Typical of Jean-Luc Godard's recent films, Goodbye to Language is an essay-collage of scenes, quotations and tricks on intellectual themes. It stars a dog and a bickering naked couple. Godard is attracted to digital 3D for abstract effects, surreal colors and off-kilter compositions. He deconstructs technology and story, and twice the cameras drift into different streams instead of remaining parallax. The blu-ray pack also has a 2D version and excellent notes.
Musician Robert Lowe stars in A Spell to Ward Off the Darkness, made in three sections by avant-garde artists Ben Rivers and Ben Russell. The first part glimpses life in an Estonian commune with nude saunas and a geodesic dome. Then he's alone in a forest, reading and setting the cottage on fire. The last part, his black metal band's ultra-loud performance in Norway, is the opposite of the contemplative parts. The notes say, "We seek to produce experience itself — the cinema should not simply be leashed to representation, it should create reality."
Realities are created in Shawn Holmes' Memory Lane as a veteran with PTSD falls for a crazy woman who symbolizes his secrets and obsessions. When she dies from an apparent suicide, he thinks he can look for clues in the past by electrocuting himself with a system of bulbs over a tub. This no-budget wonder presents painful realities through its fragmented, distorted lens.
Classics hitting Blu-ray this month include Preston Sturges' Sullivan's Travels (1941), about a comedy director who yearns to make a serious movie (to be called Oh Brother, Where Are Thou?) and tours America as a hobo, getting more than he wished; Carol Reed's gorgeously shot suspenser Odd Man Out (1947), with James Mason hiding from police in Belfast; and Jean Renoir's The River (1951), about an English girl in India, shot in ravishing Technicolor. These are Criterion discs with bonus stuff.

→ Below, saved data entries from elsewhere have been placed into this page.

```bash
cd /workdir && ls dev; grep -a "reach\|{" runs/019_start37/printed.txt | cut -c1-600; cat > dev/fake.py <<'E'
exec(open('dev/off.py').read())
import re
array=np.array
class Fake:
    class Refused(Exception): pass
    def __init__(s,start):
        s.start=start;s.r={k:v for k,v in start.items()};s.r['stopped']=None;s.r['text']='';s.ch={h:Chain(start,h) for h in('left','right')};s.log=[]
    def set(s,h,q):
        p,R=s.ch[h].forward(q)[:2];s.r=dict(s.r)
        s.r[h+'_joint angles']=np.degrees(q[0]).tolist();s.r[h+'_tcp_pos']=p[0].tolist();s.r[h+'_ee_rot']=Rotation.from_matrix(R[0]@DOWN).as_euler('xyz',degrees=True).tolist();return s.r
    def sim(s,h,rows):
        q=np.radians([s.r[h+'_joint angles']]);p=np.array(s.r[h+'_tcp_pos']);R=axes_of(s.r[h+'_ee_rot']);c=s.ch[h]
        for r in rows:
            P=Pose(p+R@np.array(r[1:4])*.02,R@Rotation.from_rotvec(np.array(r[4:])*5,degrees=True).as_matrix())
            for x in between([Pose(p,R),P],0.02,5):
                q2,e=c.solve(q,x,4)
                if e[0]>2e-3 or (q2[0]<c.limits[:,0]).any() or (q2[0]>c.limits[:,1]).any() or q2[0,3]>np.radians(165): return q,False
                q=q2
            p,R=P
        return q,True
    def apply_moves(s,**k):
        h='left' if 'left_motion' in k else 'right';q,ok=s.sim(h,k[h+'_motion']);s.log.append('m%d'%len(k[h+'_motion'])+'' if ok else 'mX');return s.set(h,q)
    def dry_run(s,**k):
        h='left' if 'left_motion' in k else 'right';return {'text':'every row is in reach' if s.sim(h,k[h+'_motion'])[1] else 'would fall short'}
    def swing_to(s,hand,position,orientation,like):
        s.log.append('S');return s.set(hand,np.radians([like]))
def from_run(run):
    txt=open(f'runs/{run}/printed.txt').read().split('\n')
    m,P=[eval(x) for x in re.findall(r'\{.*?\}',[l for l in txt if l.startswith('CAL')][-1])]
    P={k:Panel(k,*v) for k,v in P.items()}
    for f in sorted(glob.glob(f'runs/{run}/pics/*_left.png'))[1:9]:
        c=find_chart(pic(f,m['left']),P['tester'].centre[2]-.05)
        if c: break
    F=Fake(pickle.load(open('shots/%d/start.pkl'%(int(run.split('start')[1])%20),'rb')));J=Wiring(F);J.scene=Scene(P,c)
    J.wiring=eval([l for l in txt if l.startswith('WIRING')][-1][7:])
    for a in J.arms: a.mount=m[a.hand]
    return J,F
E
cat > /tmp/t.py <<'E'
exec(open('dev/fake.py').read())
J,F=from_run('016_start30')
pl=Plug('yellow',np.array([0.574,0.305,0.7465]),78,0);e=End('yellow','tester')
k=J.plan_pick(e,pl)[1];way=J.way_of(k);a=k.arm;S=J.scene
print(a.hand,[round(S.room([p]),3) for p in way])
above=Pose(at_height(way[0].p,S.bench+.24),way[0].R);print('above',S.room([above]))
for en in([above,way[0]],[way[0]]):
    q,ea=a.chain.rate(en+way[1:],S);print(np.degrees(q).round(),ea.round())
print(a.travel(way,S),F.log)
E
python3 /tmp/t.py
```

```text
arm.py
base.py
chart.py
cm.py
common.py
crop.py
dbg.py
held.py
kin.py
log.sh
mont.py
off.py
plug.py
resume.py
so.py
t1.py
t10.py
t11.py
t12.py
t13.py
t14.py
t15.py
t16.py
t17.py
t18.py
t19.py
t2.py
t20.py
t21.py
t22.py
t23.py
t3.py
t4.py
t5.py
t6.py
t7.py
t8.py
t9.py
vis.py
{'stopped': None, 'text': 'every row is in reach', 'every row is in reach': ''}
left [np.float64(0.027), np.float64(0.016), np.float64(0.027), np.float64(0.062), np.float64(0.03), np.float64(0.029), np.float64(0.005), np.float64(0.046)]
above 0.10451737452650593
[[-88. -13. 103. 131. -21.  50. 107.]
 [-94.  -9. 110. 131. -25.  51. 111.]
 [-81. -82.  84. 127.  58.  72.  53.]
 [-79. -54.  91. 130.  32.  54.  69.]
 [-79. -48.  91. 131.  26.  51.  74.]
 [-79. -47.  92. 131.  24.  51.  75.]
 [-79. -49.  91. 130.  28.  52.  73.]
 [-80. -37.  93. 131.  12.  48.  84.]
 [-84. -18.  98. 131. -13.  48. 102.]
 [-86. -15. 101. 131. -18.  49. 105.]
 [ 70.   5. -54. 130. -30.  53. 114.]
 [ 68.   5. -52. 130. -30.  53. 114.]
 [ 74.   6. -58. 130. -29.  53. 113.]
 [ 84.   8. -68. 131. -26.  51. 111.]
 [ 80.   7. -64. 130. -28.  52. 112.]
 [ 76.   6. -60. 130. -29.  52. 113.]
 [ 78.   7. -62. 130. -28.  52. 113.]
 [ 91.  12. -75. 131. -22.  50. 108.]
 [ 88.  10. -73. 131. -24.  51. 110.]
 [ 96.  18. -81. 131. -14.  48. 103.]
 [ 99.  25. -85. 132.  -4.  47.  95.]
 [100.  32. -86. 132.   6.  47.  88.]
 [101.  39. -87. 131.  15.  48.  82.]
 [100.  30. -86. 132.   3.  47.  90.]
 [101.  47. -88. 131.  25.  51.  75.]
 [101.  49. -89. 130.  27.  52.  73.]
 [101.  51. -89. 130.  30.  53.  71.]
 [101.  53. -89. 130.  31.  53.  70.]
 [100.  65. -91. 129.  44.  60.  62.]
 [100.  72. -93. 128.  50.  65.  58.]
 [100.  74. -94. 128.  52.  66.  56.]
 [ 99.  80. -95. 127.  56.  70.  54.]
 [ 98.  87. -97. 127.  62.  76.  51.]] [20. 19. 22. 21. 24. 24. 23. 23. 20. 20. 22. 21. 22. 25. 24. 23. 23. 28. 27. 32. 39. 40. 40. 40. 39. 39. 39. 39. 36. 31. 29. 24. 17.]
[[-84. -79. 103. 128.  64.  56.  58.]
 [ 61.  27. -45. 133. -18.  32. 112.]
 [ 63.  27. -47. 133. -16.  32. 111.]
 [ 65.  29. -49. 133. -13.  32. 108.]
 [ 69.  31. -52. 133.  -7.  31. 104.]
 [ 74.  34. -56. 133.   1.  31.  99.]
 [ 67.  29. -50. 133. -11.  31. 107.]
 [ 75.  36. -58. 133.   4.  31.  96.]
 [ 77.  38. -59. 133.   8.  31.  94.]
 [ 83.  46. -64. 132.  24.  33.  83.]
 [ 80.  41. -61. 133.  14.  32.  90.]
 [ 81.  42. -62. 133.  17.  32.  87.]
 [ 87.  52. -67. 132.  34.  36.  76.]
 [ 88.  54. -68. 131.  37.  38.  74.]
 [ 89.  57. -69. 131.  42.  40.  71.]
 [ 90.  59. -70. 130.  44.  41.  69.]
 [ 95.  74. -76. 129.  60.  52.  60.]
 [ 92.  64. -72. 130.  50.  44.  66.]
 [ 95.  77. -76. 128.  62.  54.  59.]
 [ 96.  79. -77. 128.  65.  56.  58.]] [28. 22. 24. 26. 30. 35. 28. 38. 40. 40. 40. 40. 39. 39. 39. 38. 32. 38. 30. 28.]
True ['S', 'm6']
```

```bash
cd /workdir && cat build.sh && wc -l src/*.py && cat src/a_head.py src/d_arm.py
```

You can't go wrong with Yasujiro Ozu's silent Japanese films of the early '30s. Silent Ozu: Three Crime Dramas show him brilliantly digesting the influence of Hollywood crime in Walk Cheerfully, That Night's Wife and Dragnet Girl. Going back farther, the 10-part French serial The House of Mystery (1923), made by Russian artists Ivan Mosjoukine and Alexandre Volkoff, is a beautifully shot, endlessly delayed melodrama of our hero's attempts to clear his name of murder under various disguises over 10 years. On this restored, tinted print from Flicker Alley, its arty look includes lovely locations and sequences in silhouette. There's a literal cliffhanger before love conquers all. It's the closest we have to time travel.